Last month, the Georgetown, Texas, city council signed contracts that will provide power to homes and businesses 100 percent through solar and wind energy beginning in 2017. As the city’s mayor noted, Georgetown had not been hijacked by “environmental zealots”; the switch to renewable energy was “chiefly a business decision based on cost and price stability.”
Closer to home, the Tennessee Valley Authority is in the midst of its 2015 Integrated Resource Planning, which determines the long-term mix of resources needed for generating electricity. When finished, TVA will have held seven public meetings to debate plans for meeting growing demand — plans that include energy efficiency and more renewables, especially solar.
Together, there are important lessons for Alabama to take away from the Georgetown and TVA examples — in particular, how to fix the Alabama Public Service Commission’s failure to look out for the best interests of families and businesses.
As the Institute for Energy Economics and Financial Analysis detailed in a report released last month for our organizations, the PSC’s decision-making leaves utility customers on the hook for billions of dollars in expenditures without public review. In December, commissioners rubber-stamped a 5 percent rate hike for Alabama Power to recover $256 million in expenditures. The increase will add $80 to average electricity bills annually.
In fact, PSC decisions since 2005 have burdened Alabama Power customers with more than $3 billion in power plant upgrades — and some of the highest bills in the country — all without any evidence that they were the most cost-effective and least economically risky alternatives.
IN MOST OTHER STATES, DECISIONS WITH THAT KIND OF IMPACT ARE OPEN TO VIGOROUS DEBATE and thorough public review. Stakeholders, including consumer rights groups, can challenge the prudence of big-ticket expenditures — like the billions Alabama Power has sunk into pollution controls for outdated, decades-old coal plants.
Was it prudent to make customers pay for that?
We’ll never know because no part of the PSC’s deliberations was public.
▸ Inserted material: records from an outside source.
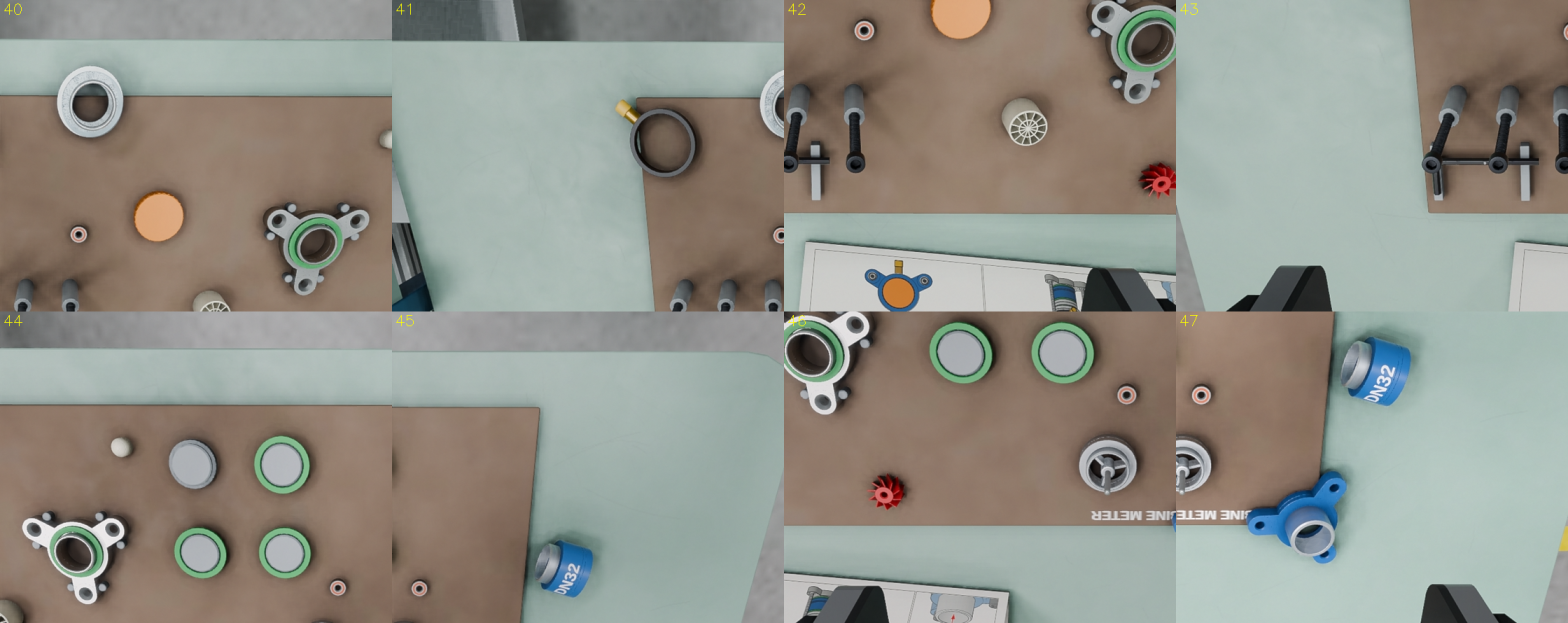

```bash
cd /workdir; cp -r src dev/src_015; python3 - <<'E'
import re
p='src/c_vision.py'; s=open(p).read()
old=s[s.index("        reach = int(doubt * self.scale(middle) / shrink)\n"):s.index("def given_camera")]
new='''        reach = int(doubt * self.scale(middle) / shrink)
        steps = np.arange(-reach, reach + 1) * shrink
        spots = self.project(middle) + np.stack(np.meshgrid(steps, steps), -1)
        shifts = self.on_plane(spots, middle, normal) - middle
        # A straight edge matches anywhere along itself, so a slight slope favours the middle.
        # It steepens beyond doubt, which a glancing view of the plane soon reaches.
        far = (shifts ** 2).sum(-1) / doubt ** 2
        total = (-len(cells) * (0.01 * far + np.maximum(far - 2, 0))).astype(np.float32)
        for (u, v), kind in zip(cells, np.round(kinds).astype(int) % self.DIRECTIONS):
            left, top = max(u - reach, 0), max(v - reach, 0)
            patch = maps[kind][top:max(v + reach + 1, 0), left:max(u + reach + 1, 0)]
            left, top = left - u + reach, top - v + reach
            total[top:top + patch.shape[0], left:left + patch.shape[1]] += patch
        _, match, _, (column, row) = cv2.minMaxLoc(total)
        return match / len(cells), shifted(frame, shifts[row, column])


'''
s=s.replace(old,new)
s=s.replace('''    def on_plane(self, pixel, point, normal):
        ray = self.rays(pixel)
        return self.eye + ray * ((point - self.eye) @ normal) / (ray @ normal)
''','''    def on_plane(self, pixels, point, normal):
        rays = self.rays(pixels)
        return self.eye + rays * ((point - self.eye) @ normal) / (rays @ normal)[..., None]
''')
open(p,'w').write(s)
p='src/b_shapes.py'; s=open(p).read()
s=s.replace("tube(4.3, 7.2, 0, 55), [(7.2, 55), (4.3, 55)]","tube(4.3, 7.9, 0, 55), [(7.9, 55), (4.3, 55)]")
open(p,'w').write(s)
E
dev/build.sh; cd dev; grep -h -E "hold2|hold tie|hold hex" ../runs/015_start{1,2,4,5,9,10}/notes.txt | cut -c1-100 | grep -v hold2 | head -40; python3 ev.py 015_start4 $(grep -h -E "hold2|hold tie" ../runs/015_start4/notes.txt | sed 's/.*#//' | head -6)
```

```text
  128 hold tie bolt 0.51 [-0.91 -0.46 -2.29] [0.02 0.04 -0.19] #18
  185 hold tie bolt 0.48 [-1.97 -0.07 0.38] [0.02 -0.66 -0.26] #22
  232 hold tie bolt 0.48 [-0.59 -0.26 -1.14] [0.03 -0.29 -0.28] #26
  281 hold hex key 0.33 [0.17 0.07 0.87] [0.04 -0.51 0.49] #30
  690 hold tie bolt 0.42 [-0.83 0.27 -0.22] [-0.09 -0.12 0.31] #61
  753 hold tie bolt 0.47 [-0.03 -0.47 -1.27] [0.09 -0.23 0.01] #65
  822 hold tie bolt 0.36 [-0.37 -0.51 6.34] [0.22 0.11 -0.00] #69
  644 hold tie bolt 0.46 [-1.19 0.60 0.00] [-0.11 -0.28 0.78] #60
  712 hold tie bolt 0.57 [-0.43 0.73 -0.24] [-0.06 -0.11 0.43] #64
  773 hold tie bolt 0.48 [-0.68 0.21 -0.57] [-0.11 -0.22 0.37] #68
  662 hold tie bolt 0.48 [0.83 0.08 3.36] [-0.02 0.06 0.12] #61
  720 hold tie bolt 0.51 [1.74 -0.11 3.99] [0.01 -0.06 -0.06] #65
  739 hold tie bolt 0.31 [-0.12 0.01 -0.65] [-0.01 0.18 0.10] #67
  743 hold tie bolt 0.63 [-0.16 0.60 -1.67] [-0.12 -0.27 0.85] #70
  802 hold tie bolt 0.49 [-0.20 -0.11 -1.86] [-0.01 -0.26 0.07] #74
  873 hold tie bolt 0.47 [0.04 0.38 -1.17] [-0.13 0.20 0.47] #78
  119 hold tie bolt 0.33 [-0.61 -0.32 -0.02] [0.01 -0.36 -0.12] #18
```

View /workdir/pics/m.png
The entire process took place in a single “public” window-dressing meeting that was over in less than a day and whose outcome was predetermined in secret. Leading up to the rate hike, Alabama Power didn’t have to publicly justify its expenditures, and the commissioners asked few questions about the wisdom of making customers foot the bill when there are less costly alternatives.
The Georgetown and TVA examples show clearly that viable, affordable alternatives exist and that involving the public in-depth is a win-win for everyone.
WHEN THE PUBLIC IS SHUT OUT AND UTILITIES COMMISSIONS FAIL TO RECOGNIZE CHANGING ENERGY MARKETS, it comes with big costs. Just ask customers of Alabama Power’s sister company in Mississippi, who have absorbed substantial rate increases to pay for a coal plant whose $6.2 billion price tag is more than double original estimates — and who would be on the hook for more if not for a court ruling saying the Mississippi PSC violated the public trust by approving a $200 million rate hike in secret.
Generating electricity is an expensive endeavor, whether building a solar plant or wind farm, or retrofits for coal plants. These are important business decisions, and the place to weigh their pros and cons is through formal review of the Integrated Resource Plan.
SACE, SELC and GASP have strong opinions on this. We believe there is overwhelming evidence that investing in energy sources like solar and wind and in energy efficiency is a more prudent and less costly strategy than sinking money into keeping aging coal plants running.
And in places where utilities commissions take seriously their mission to balance the interests of customers and utilities, many are capitalizing on the economic, health and environmental virtues of clean energy.
Others have different opinions, which we respect. The real point is that we need a public forum in which to have this debate, where all the data can be weighed and the end goal is sound decision-making that will benefit both Alabama families and businesses.
The PSC won’t allow that. By making decisions in secret and thwarting a healthy public dialogue, they keep us all in the dark. Both literally and figuratively, sunlight is the best disinfectant for such problems.
Keith Johnston is the managing attorney for the Southern Environmental Law Center’s Birmingham office. Amelia Shenstone is the organizing manager and Alabama liaison for Southern Alliance for Clean Energy. Haley Colson Lewis is the programs manager for GASP in Birmingham.
This commentary appeared originally in the Montgomery (Ala.) Advertiser.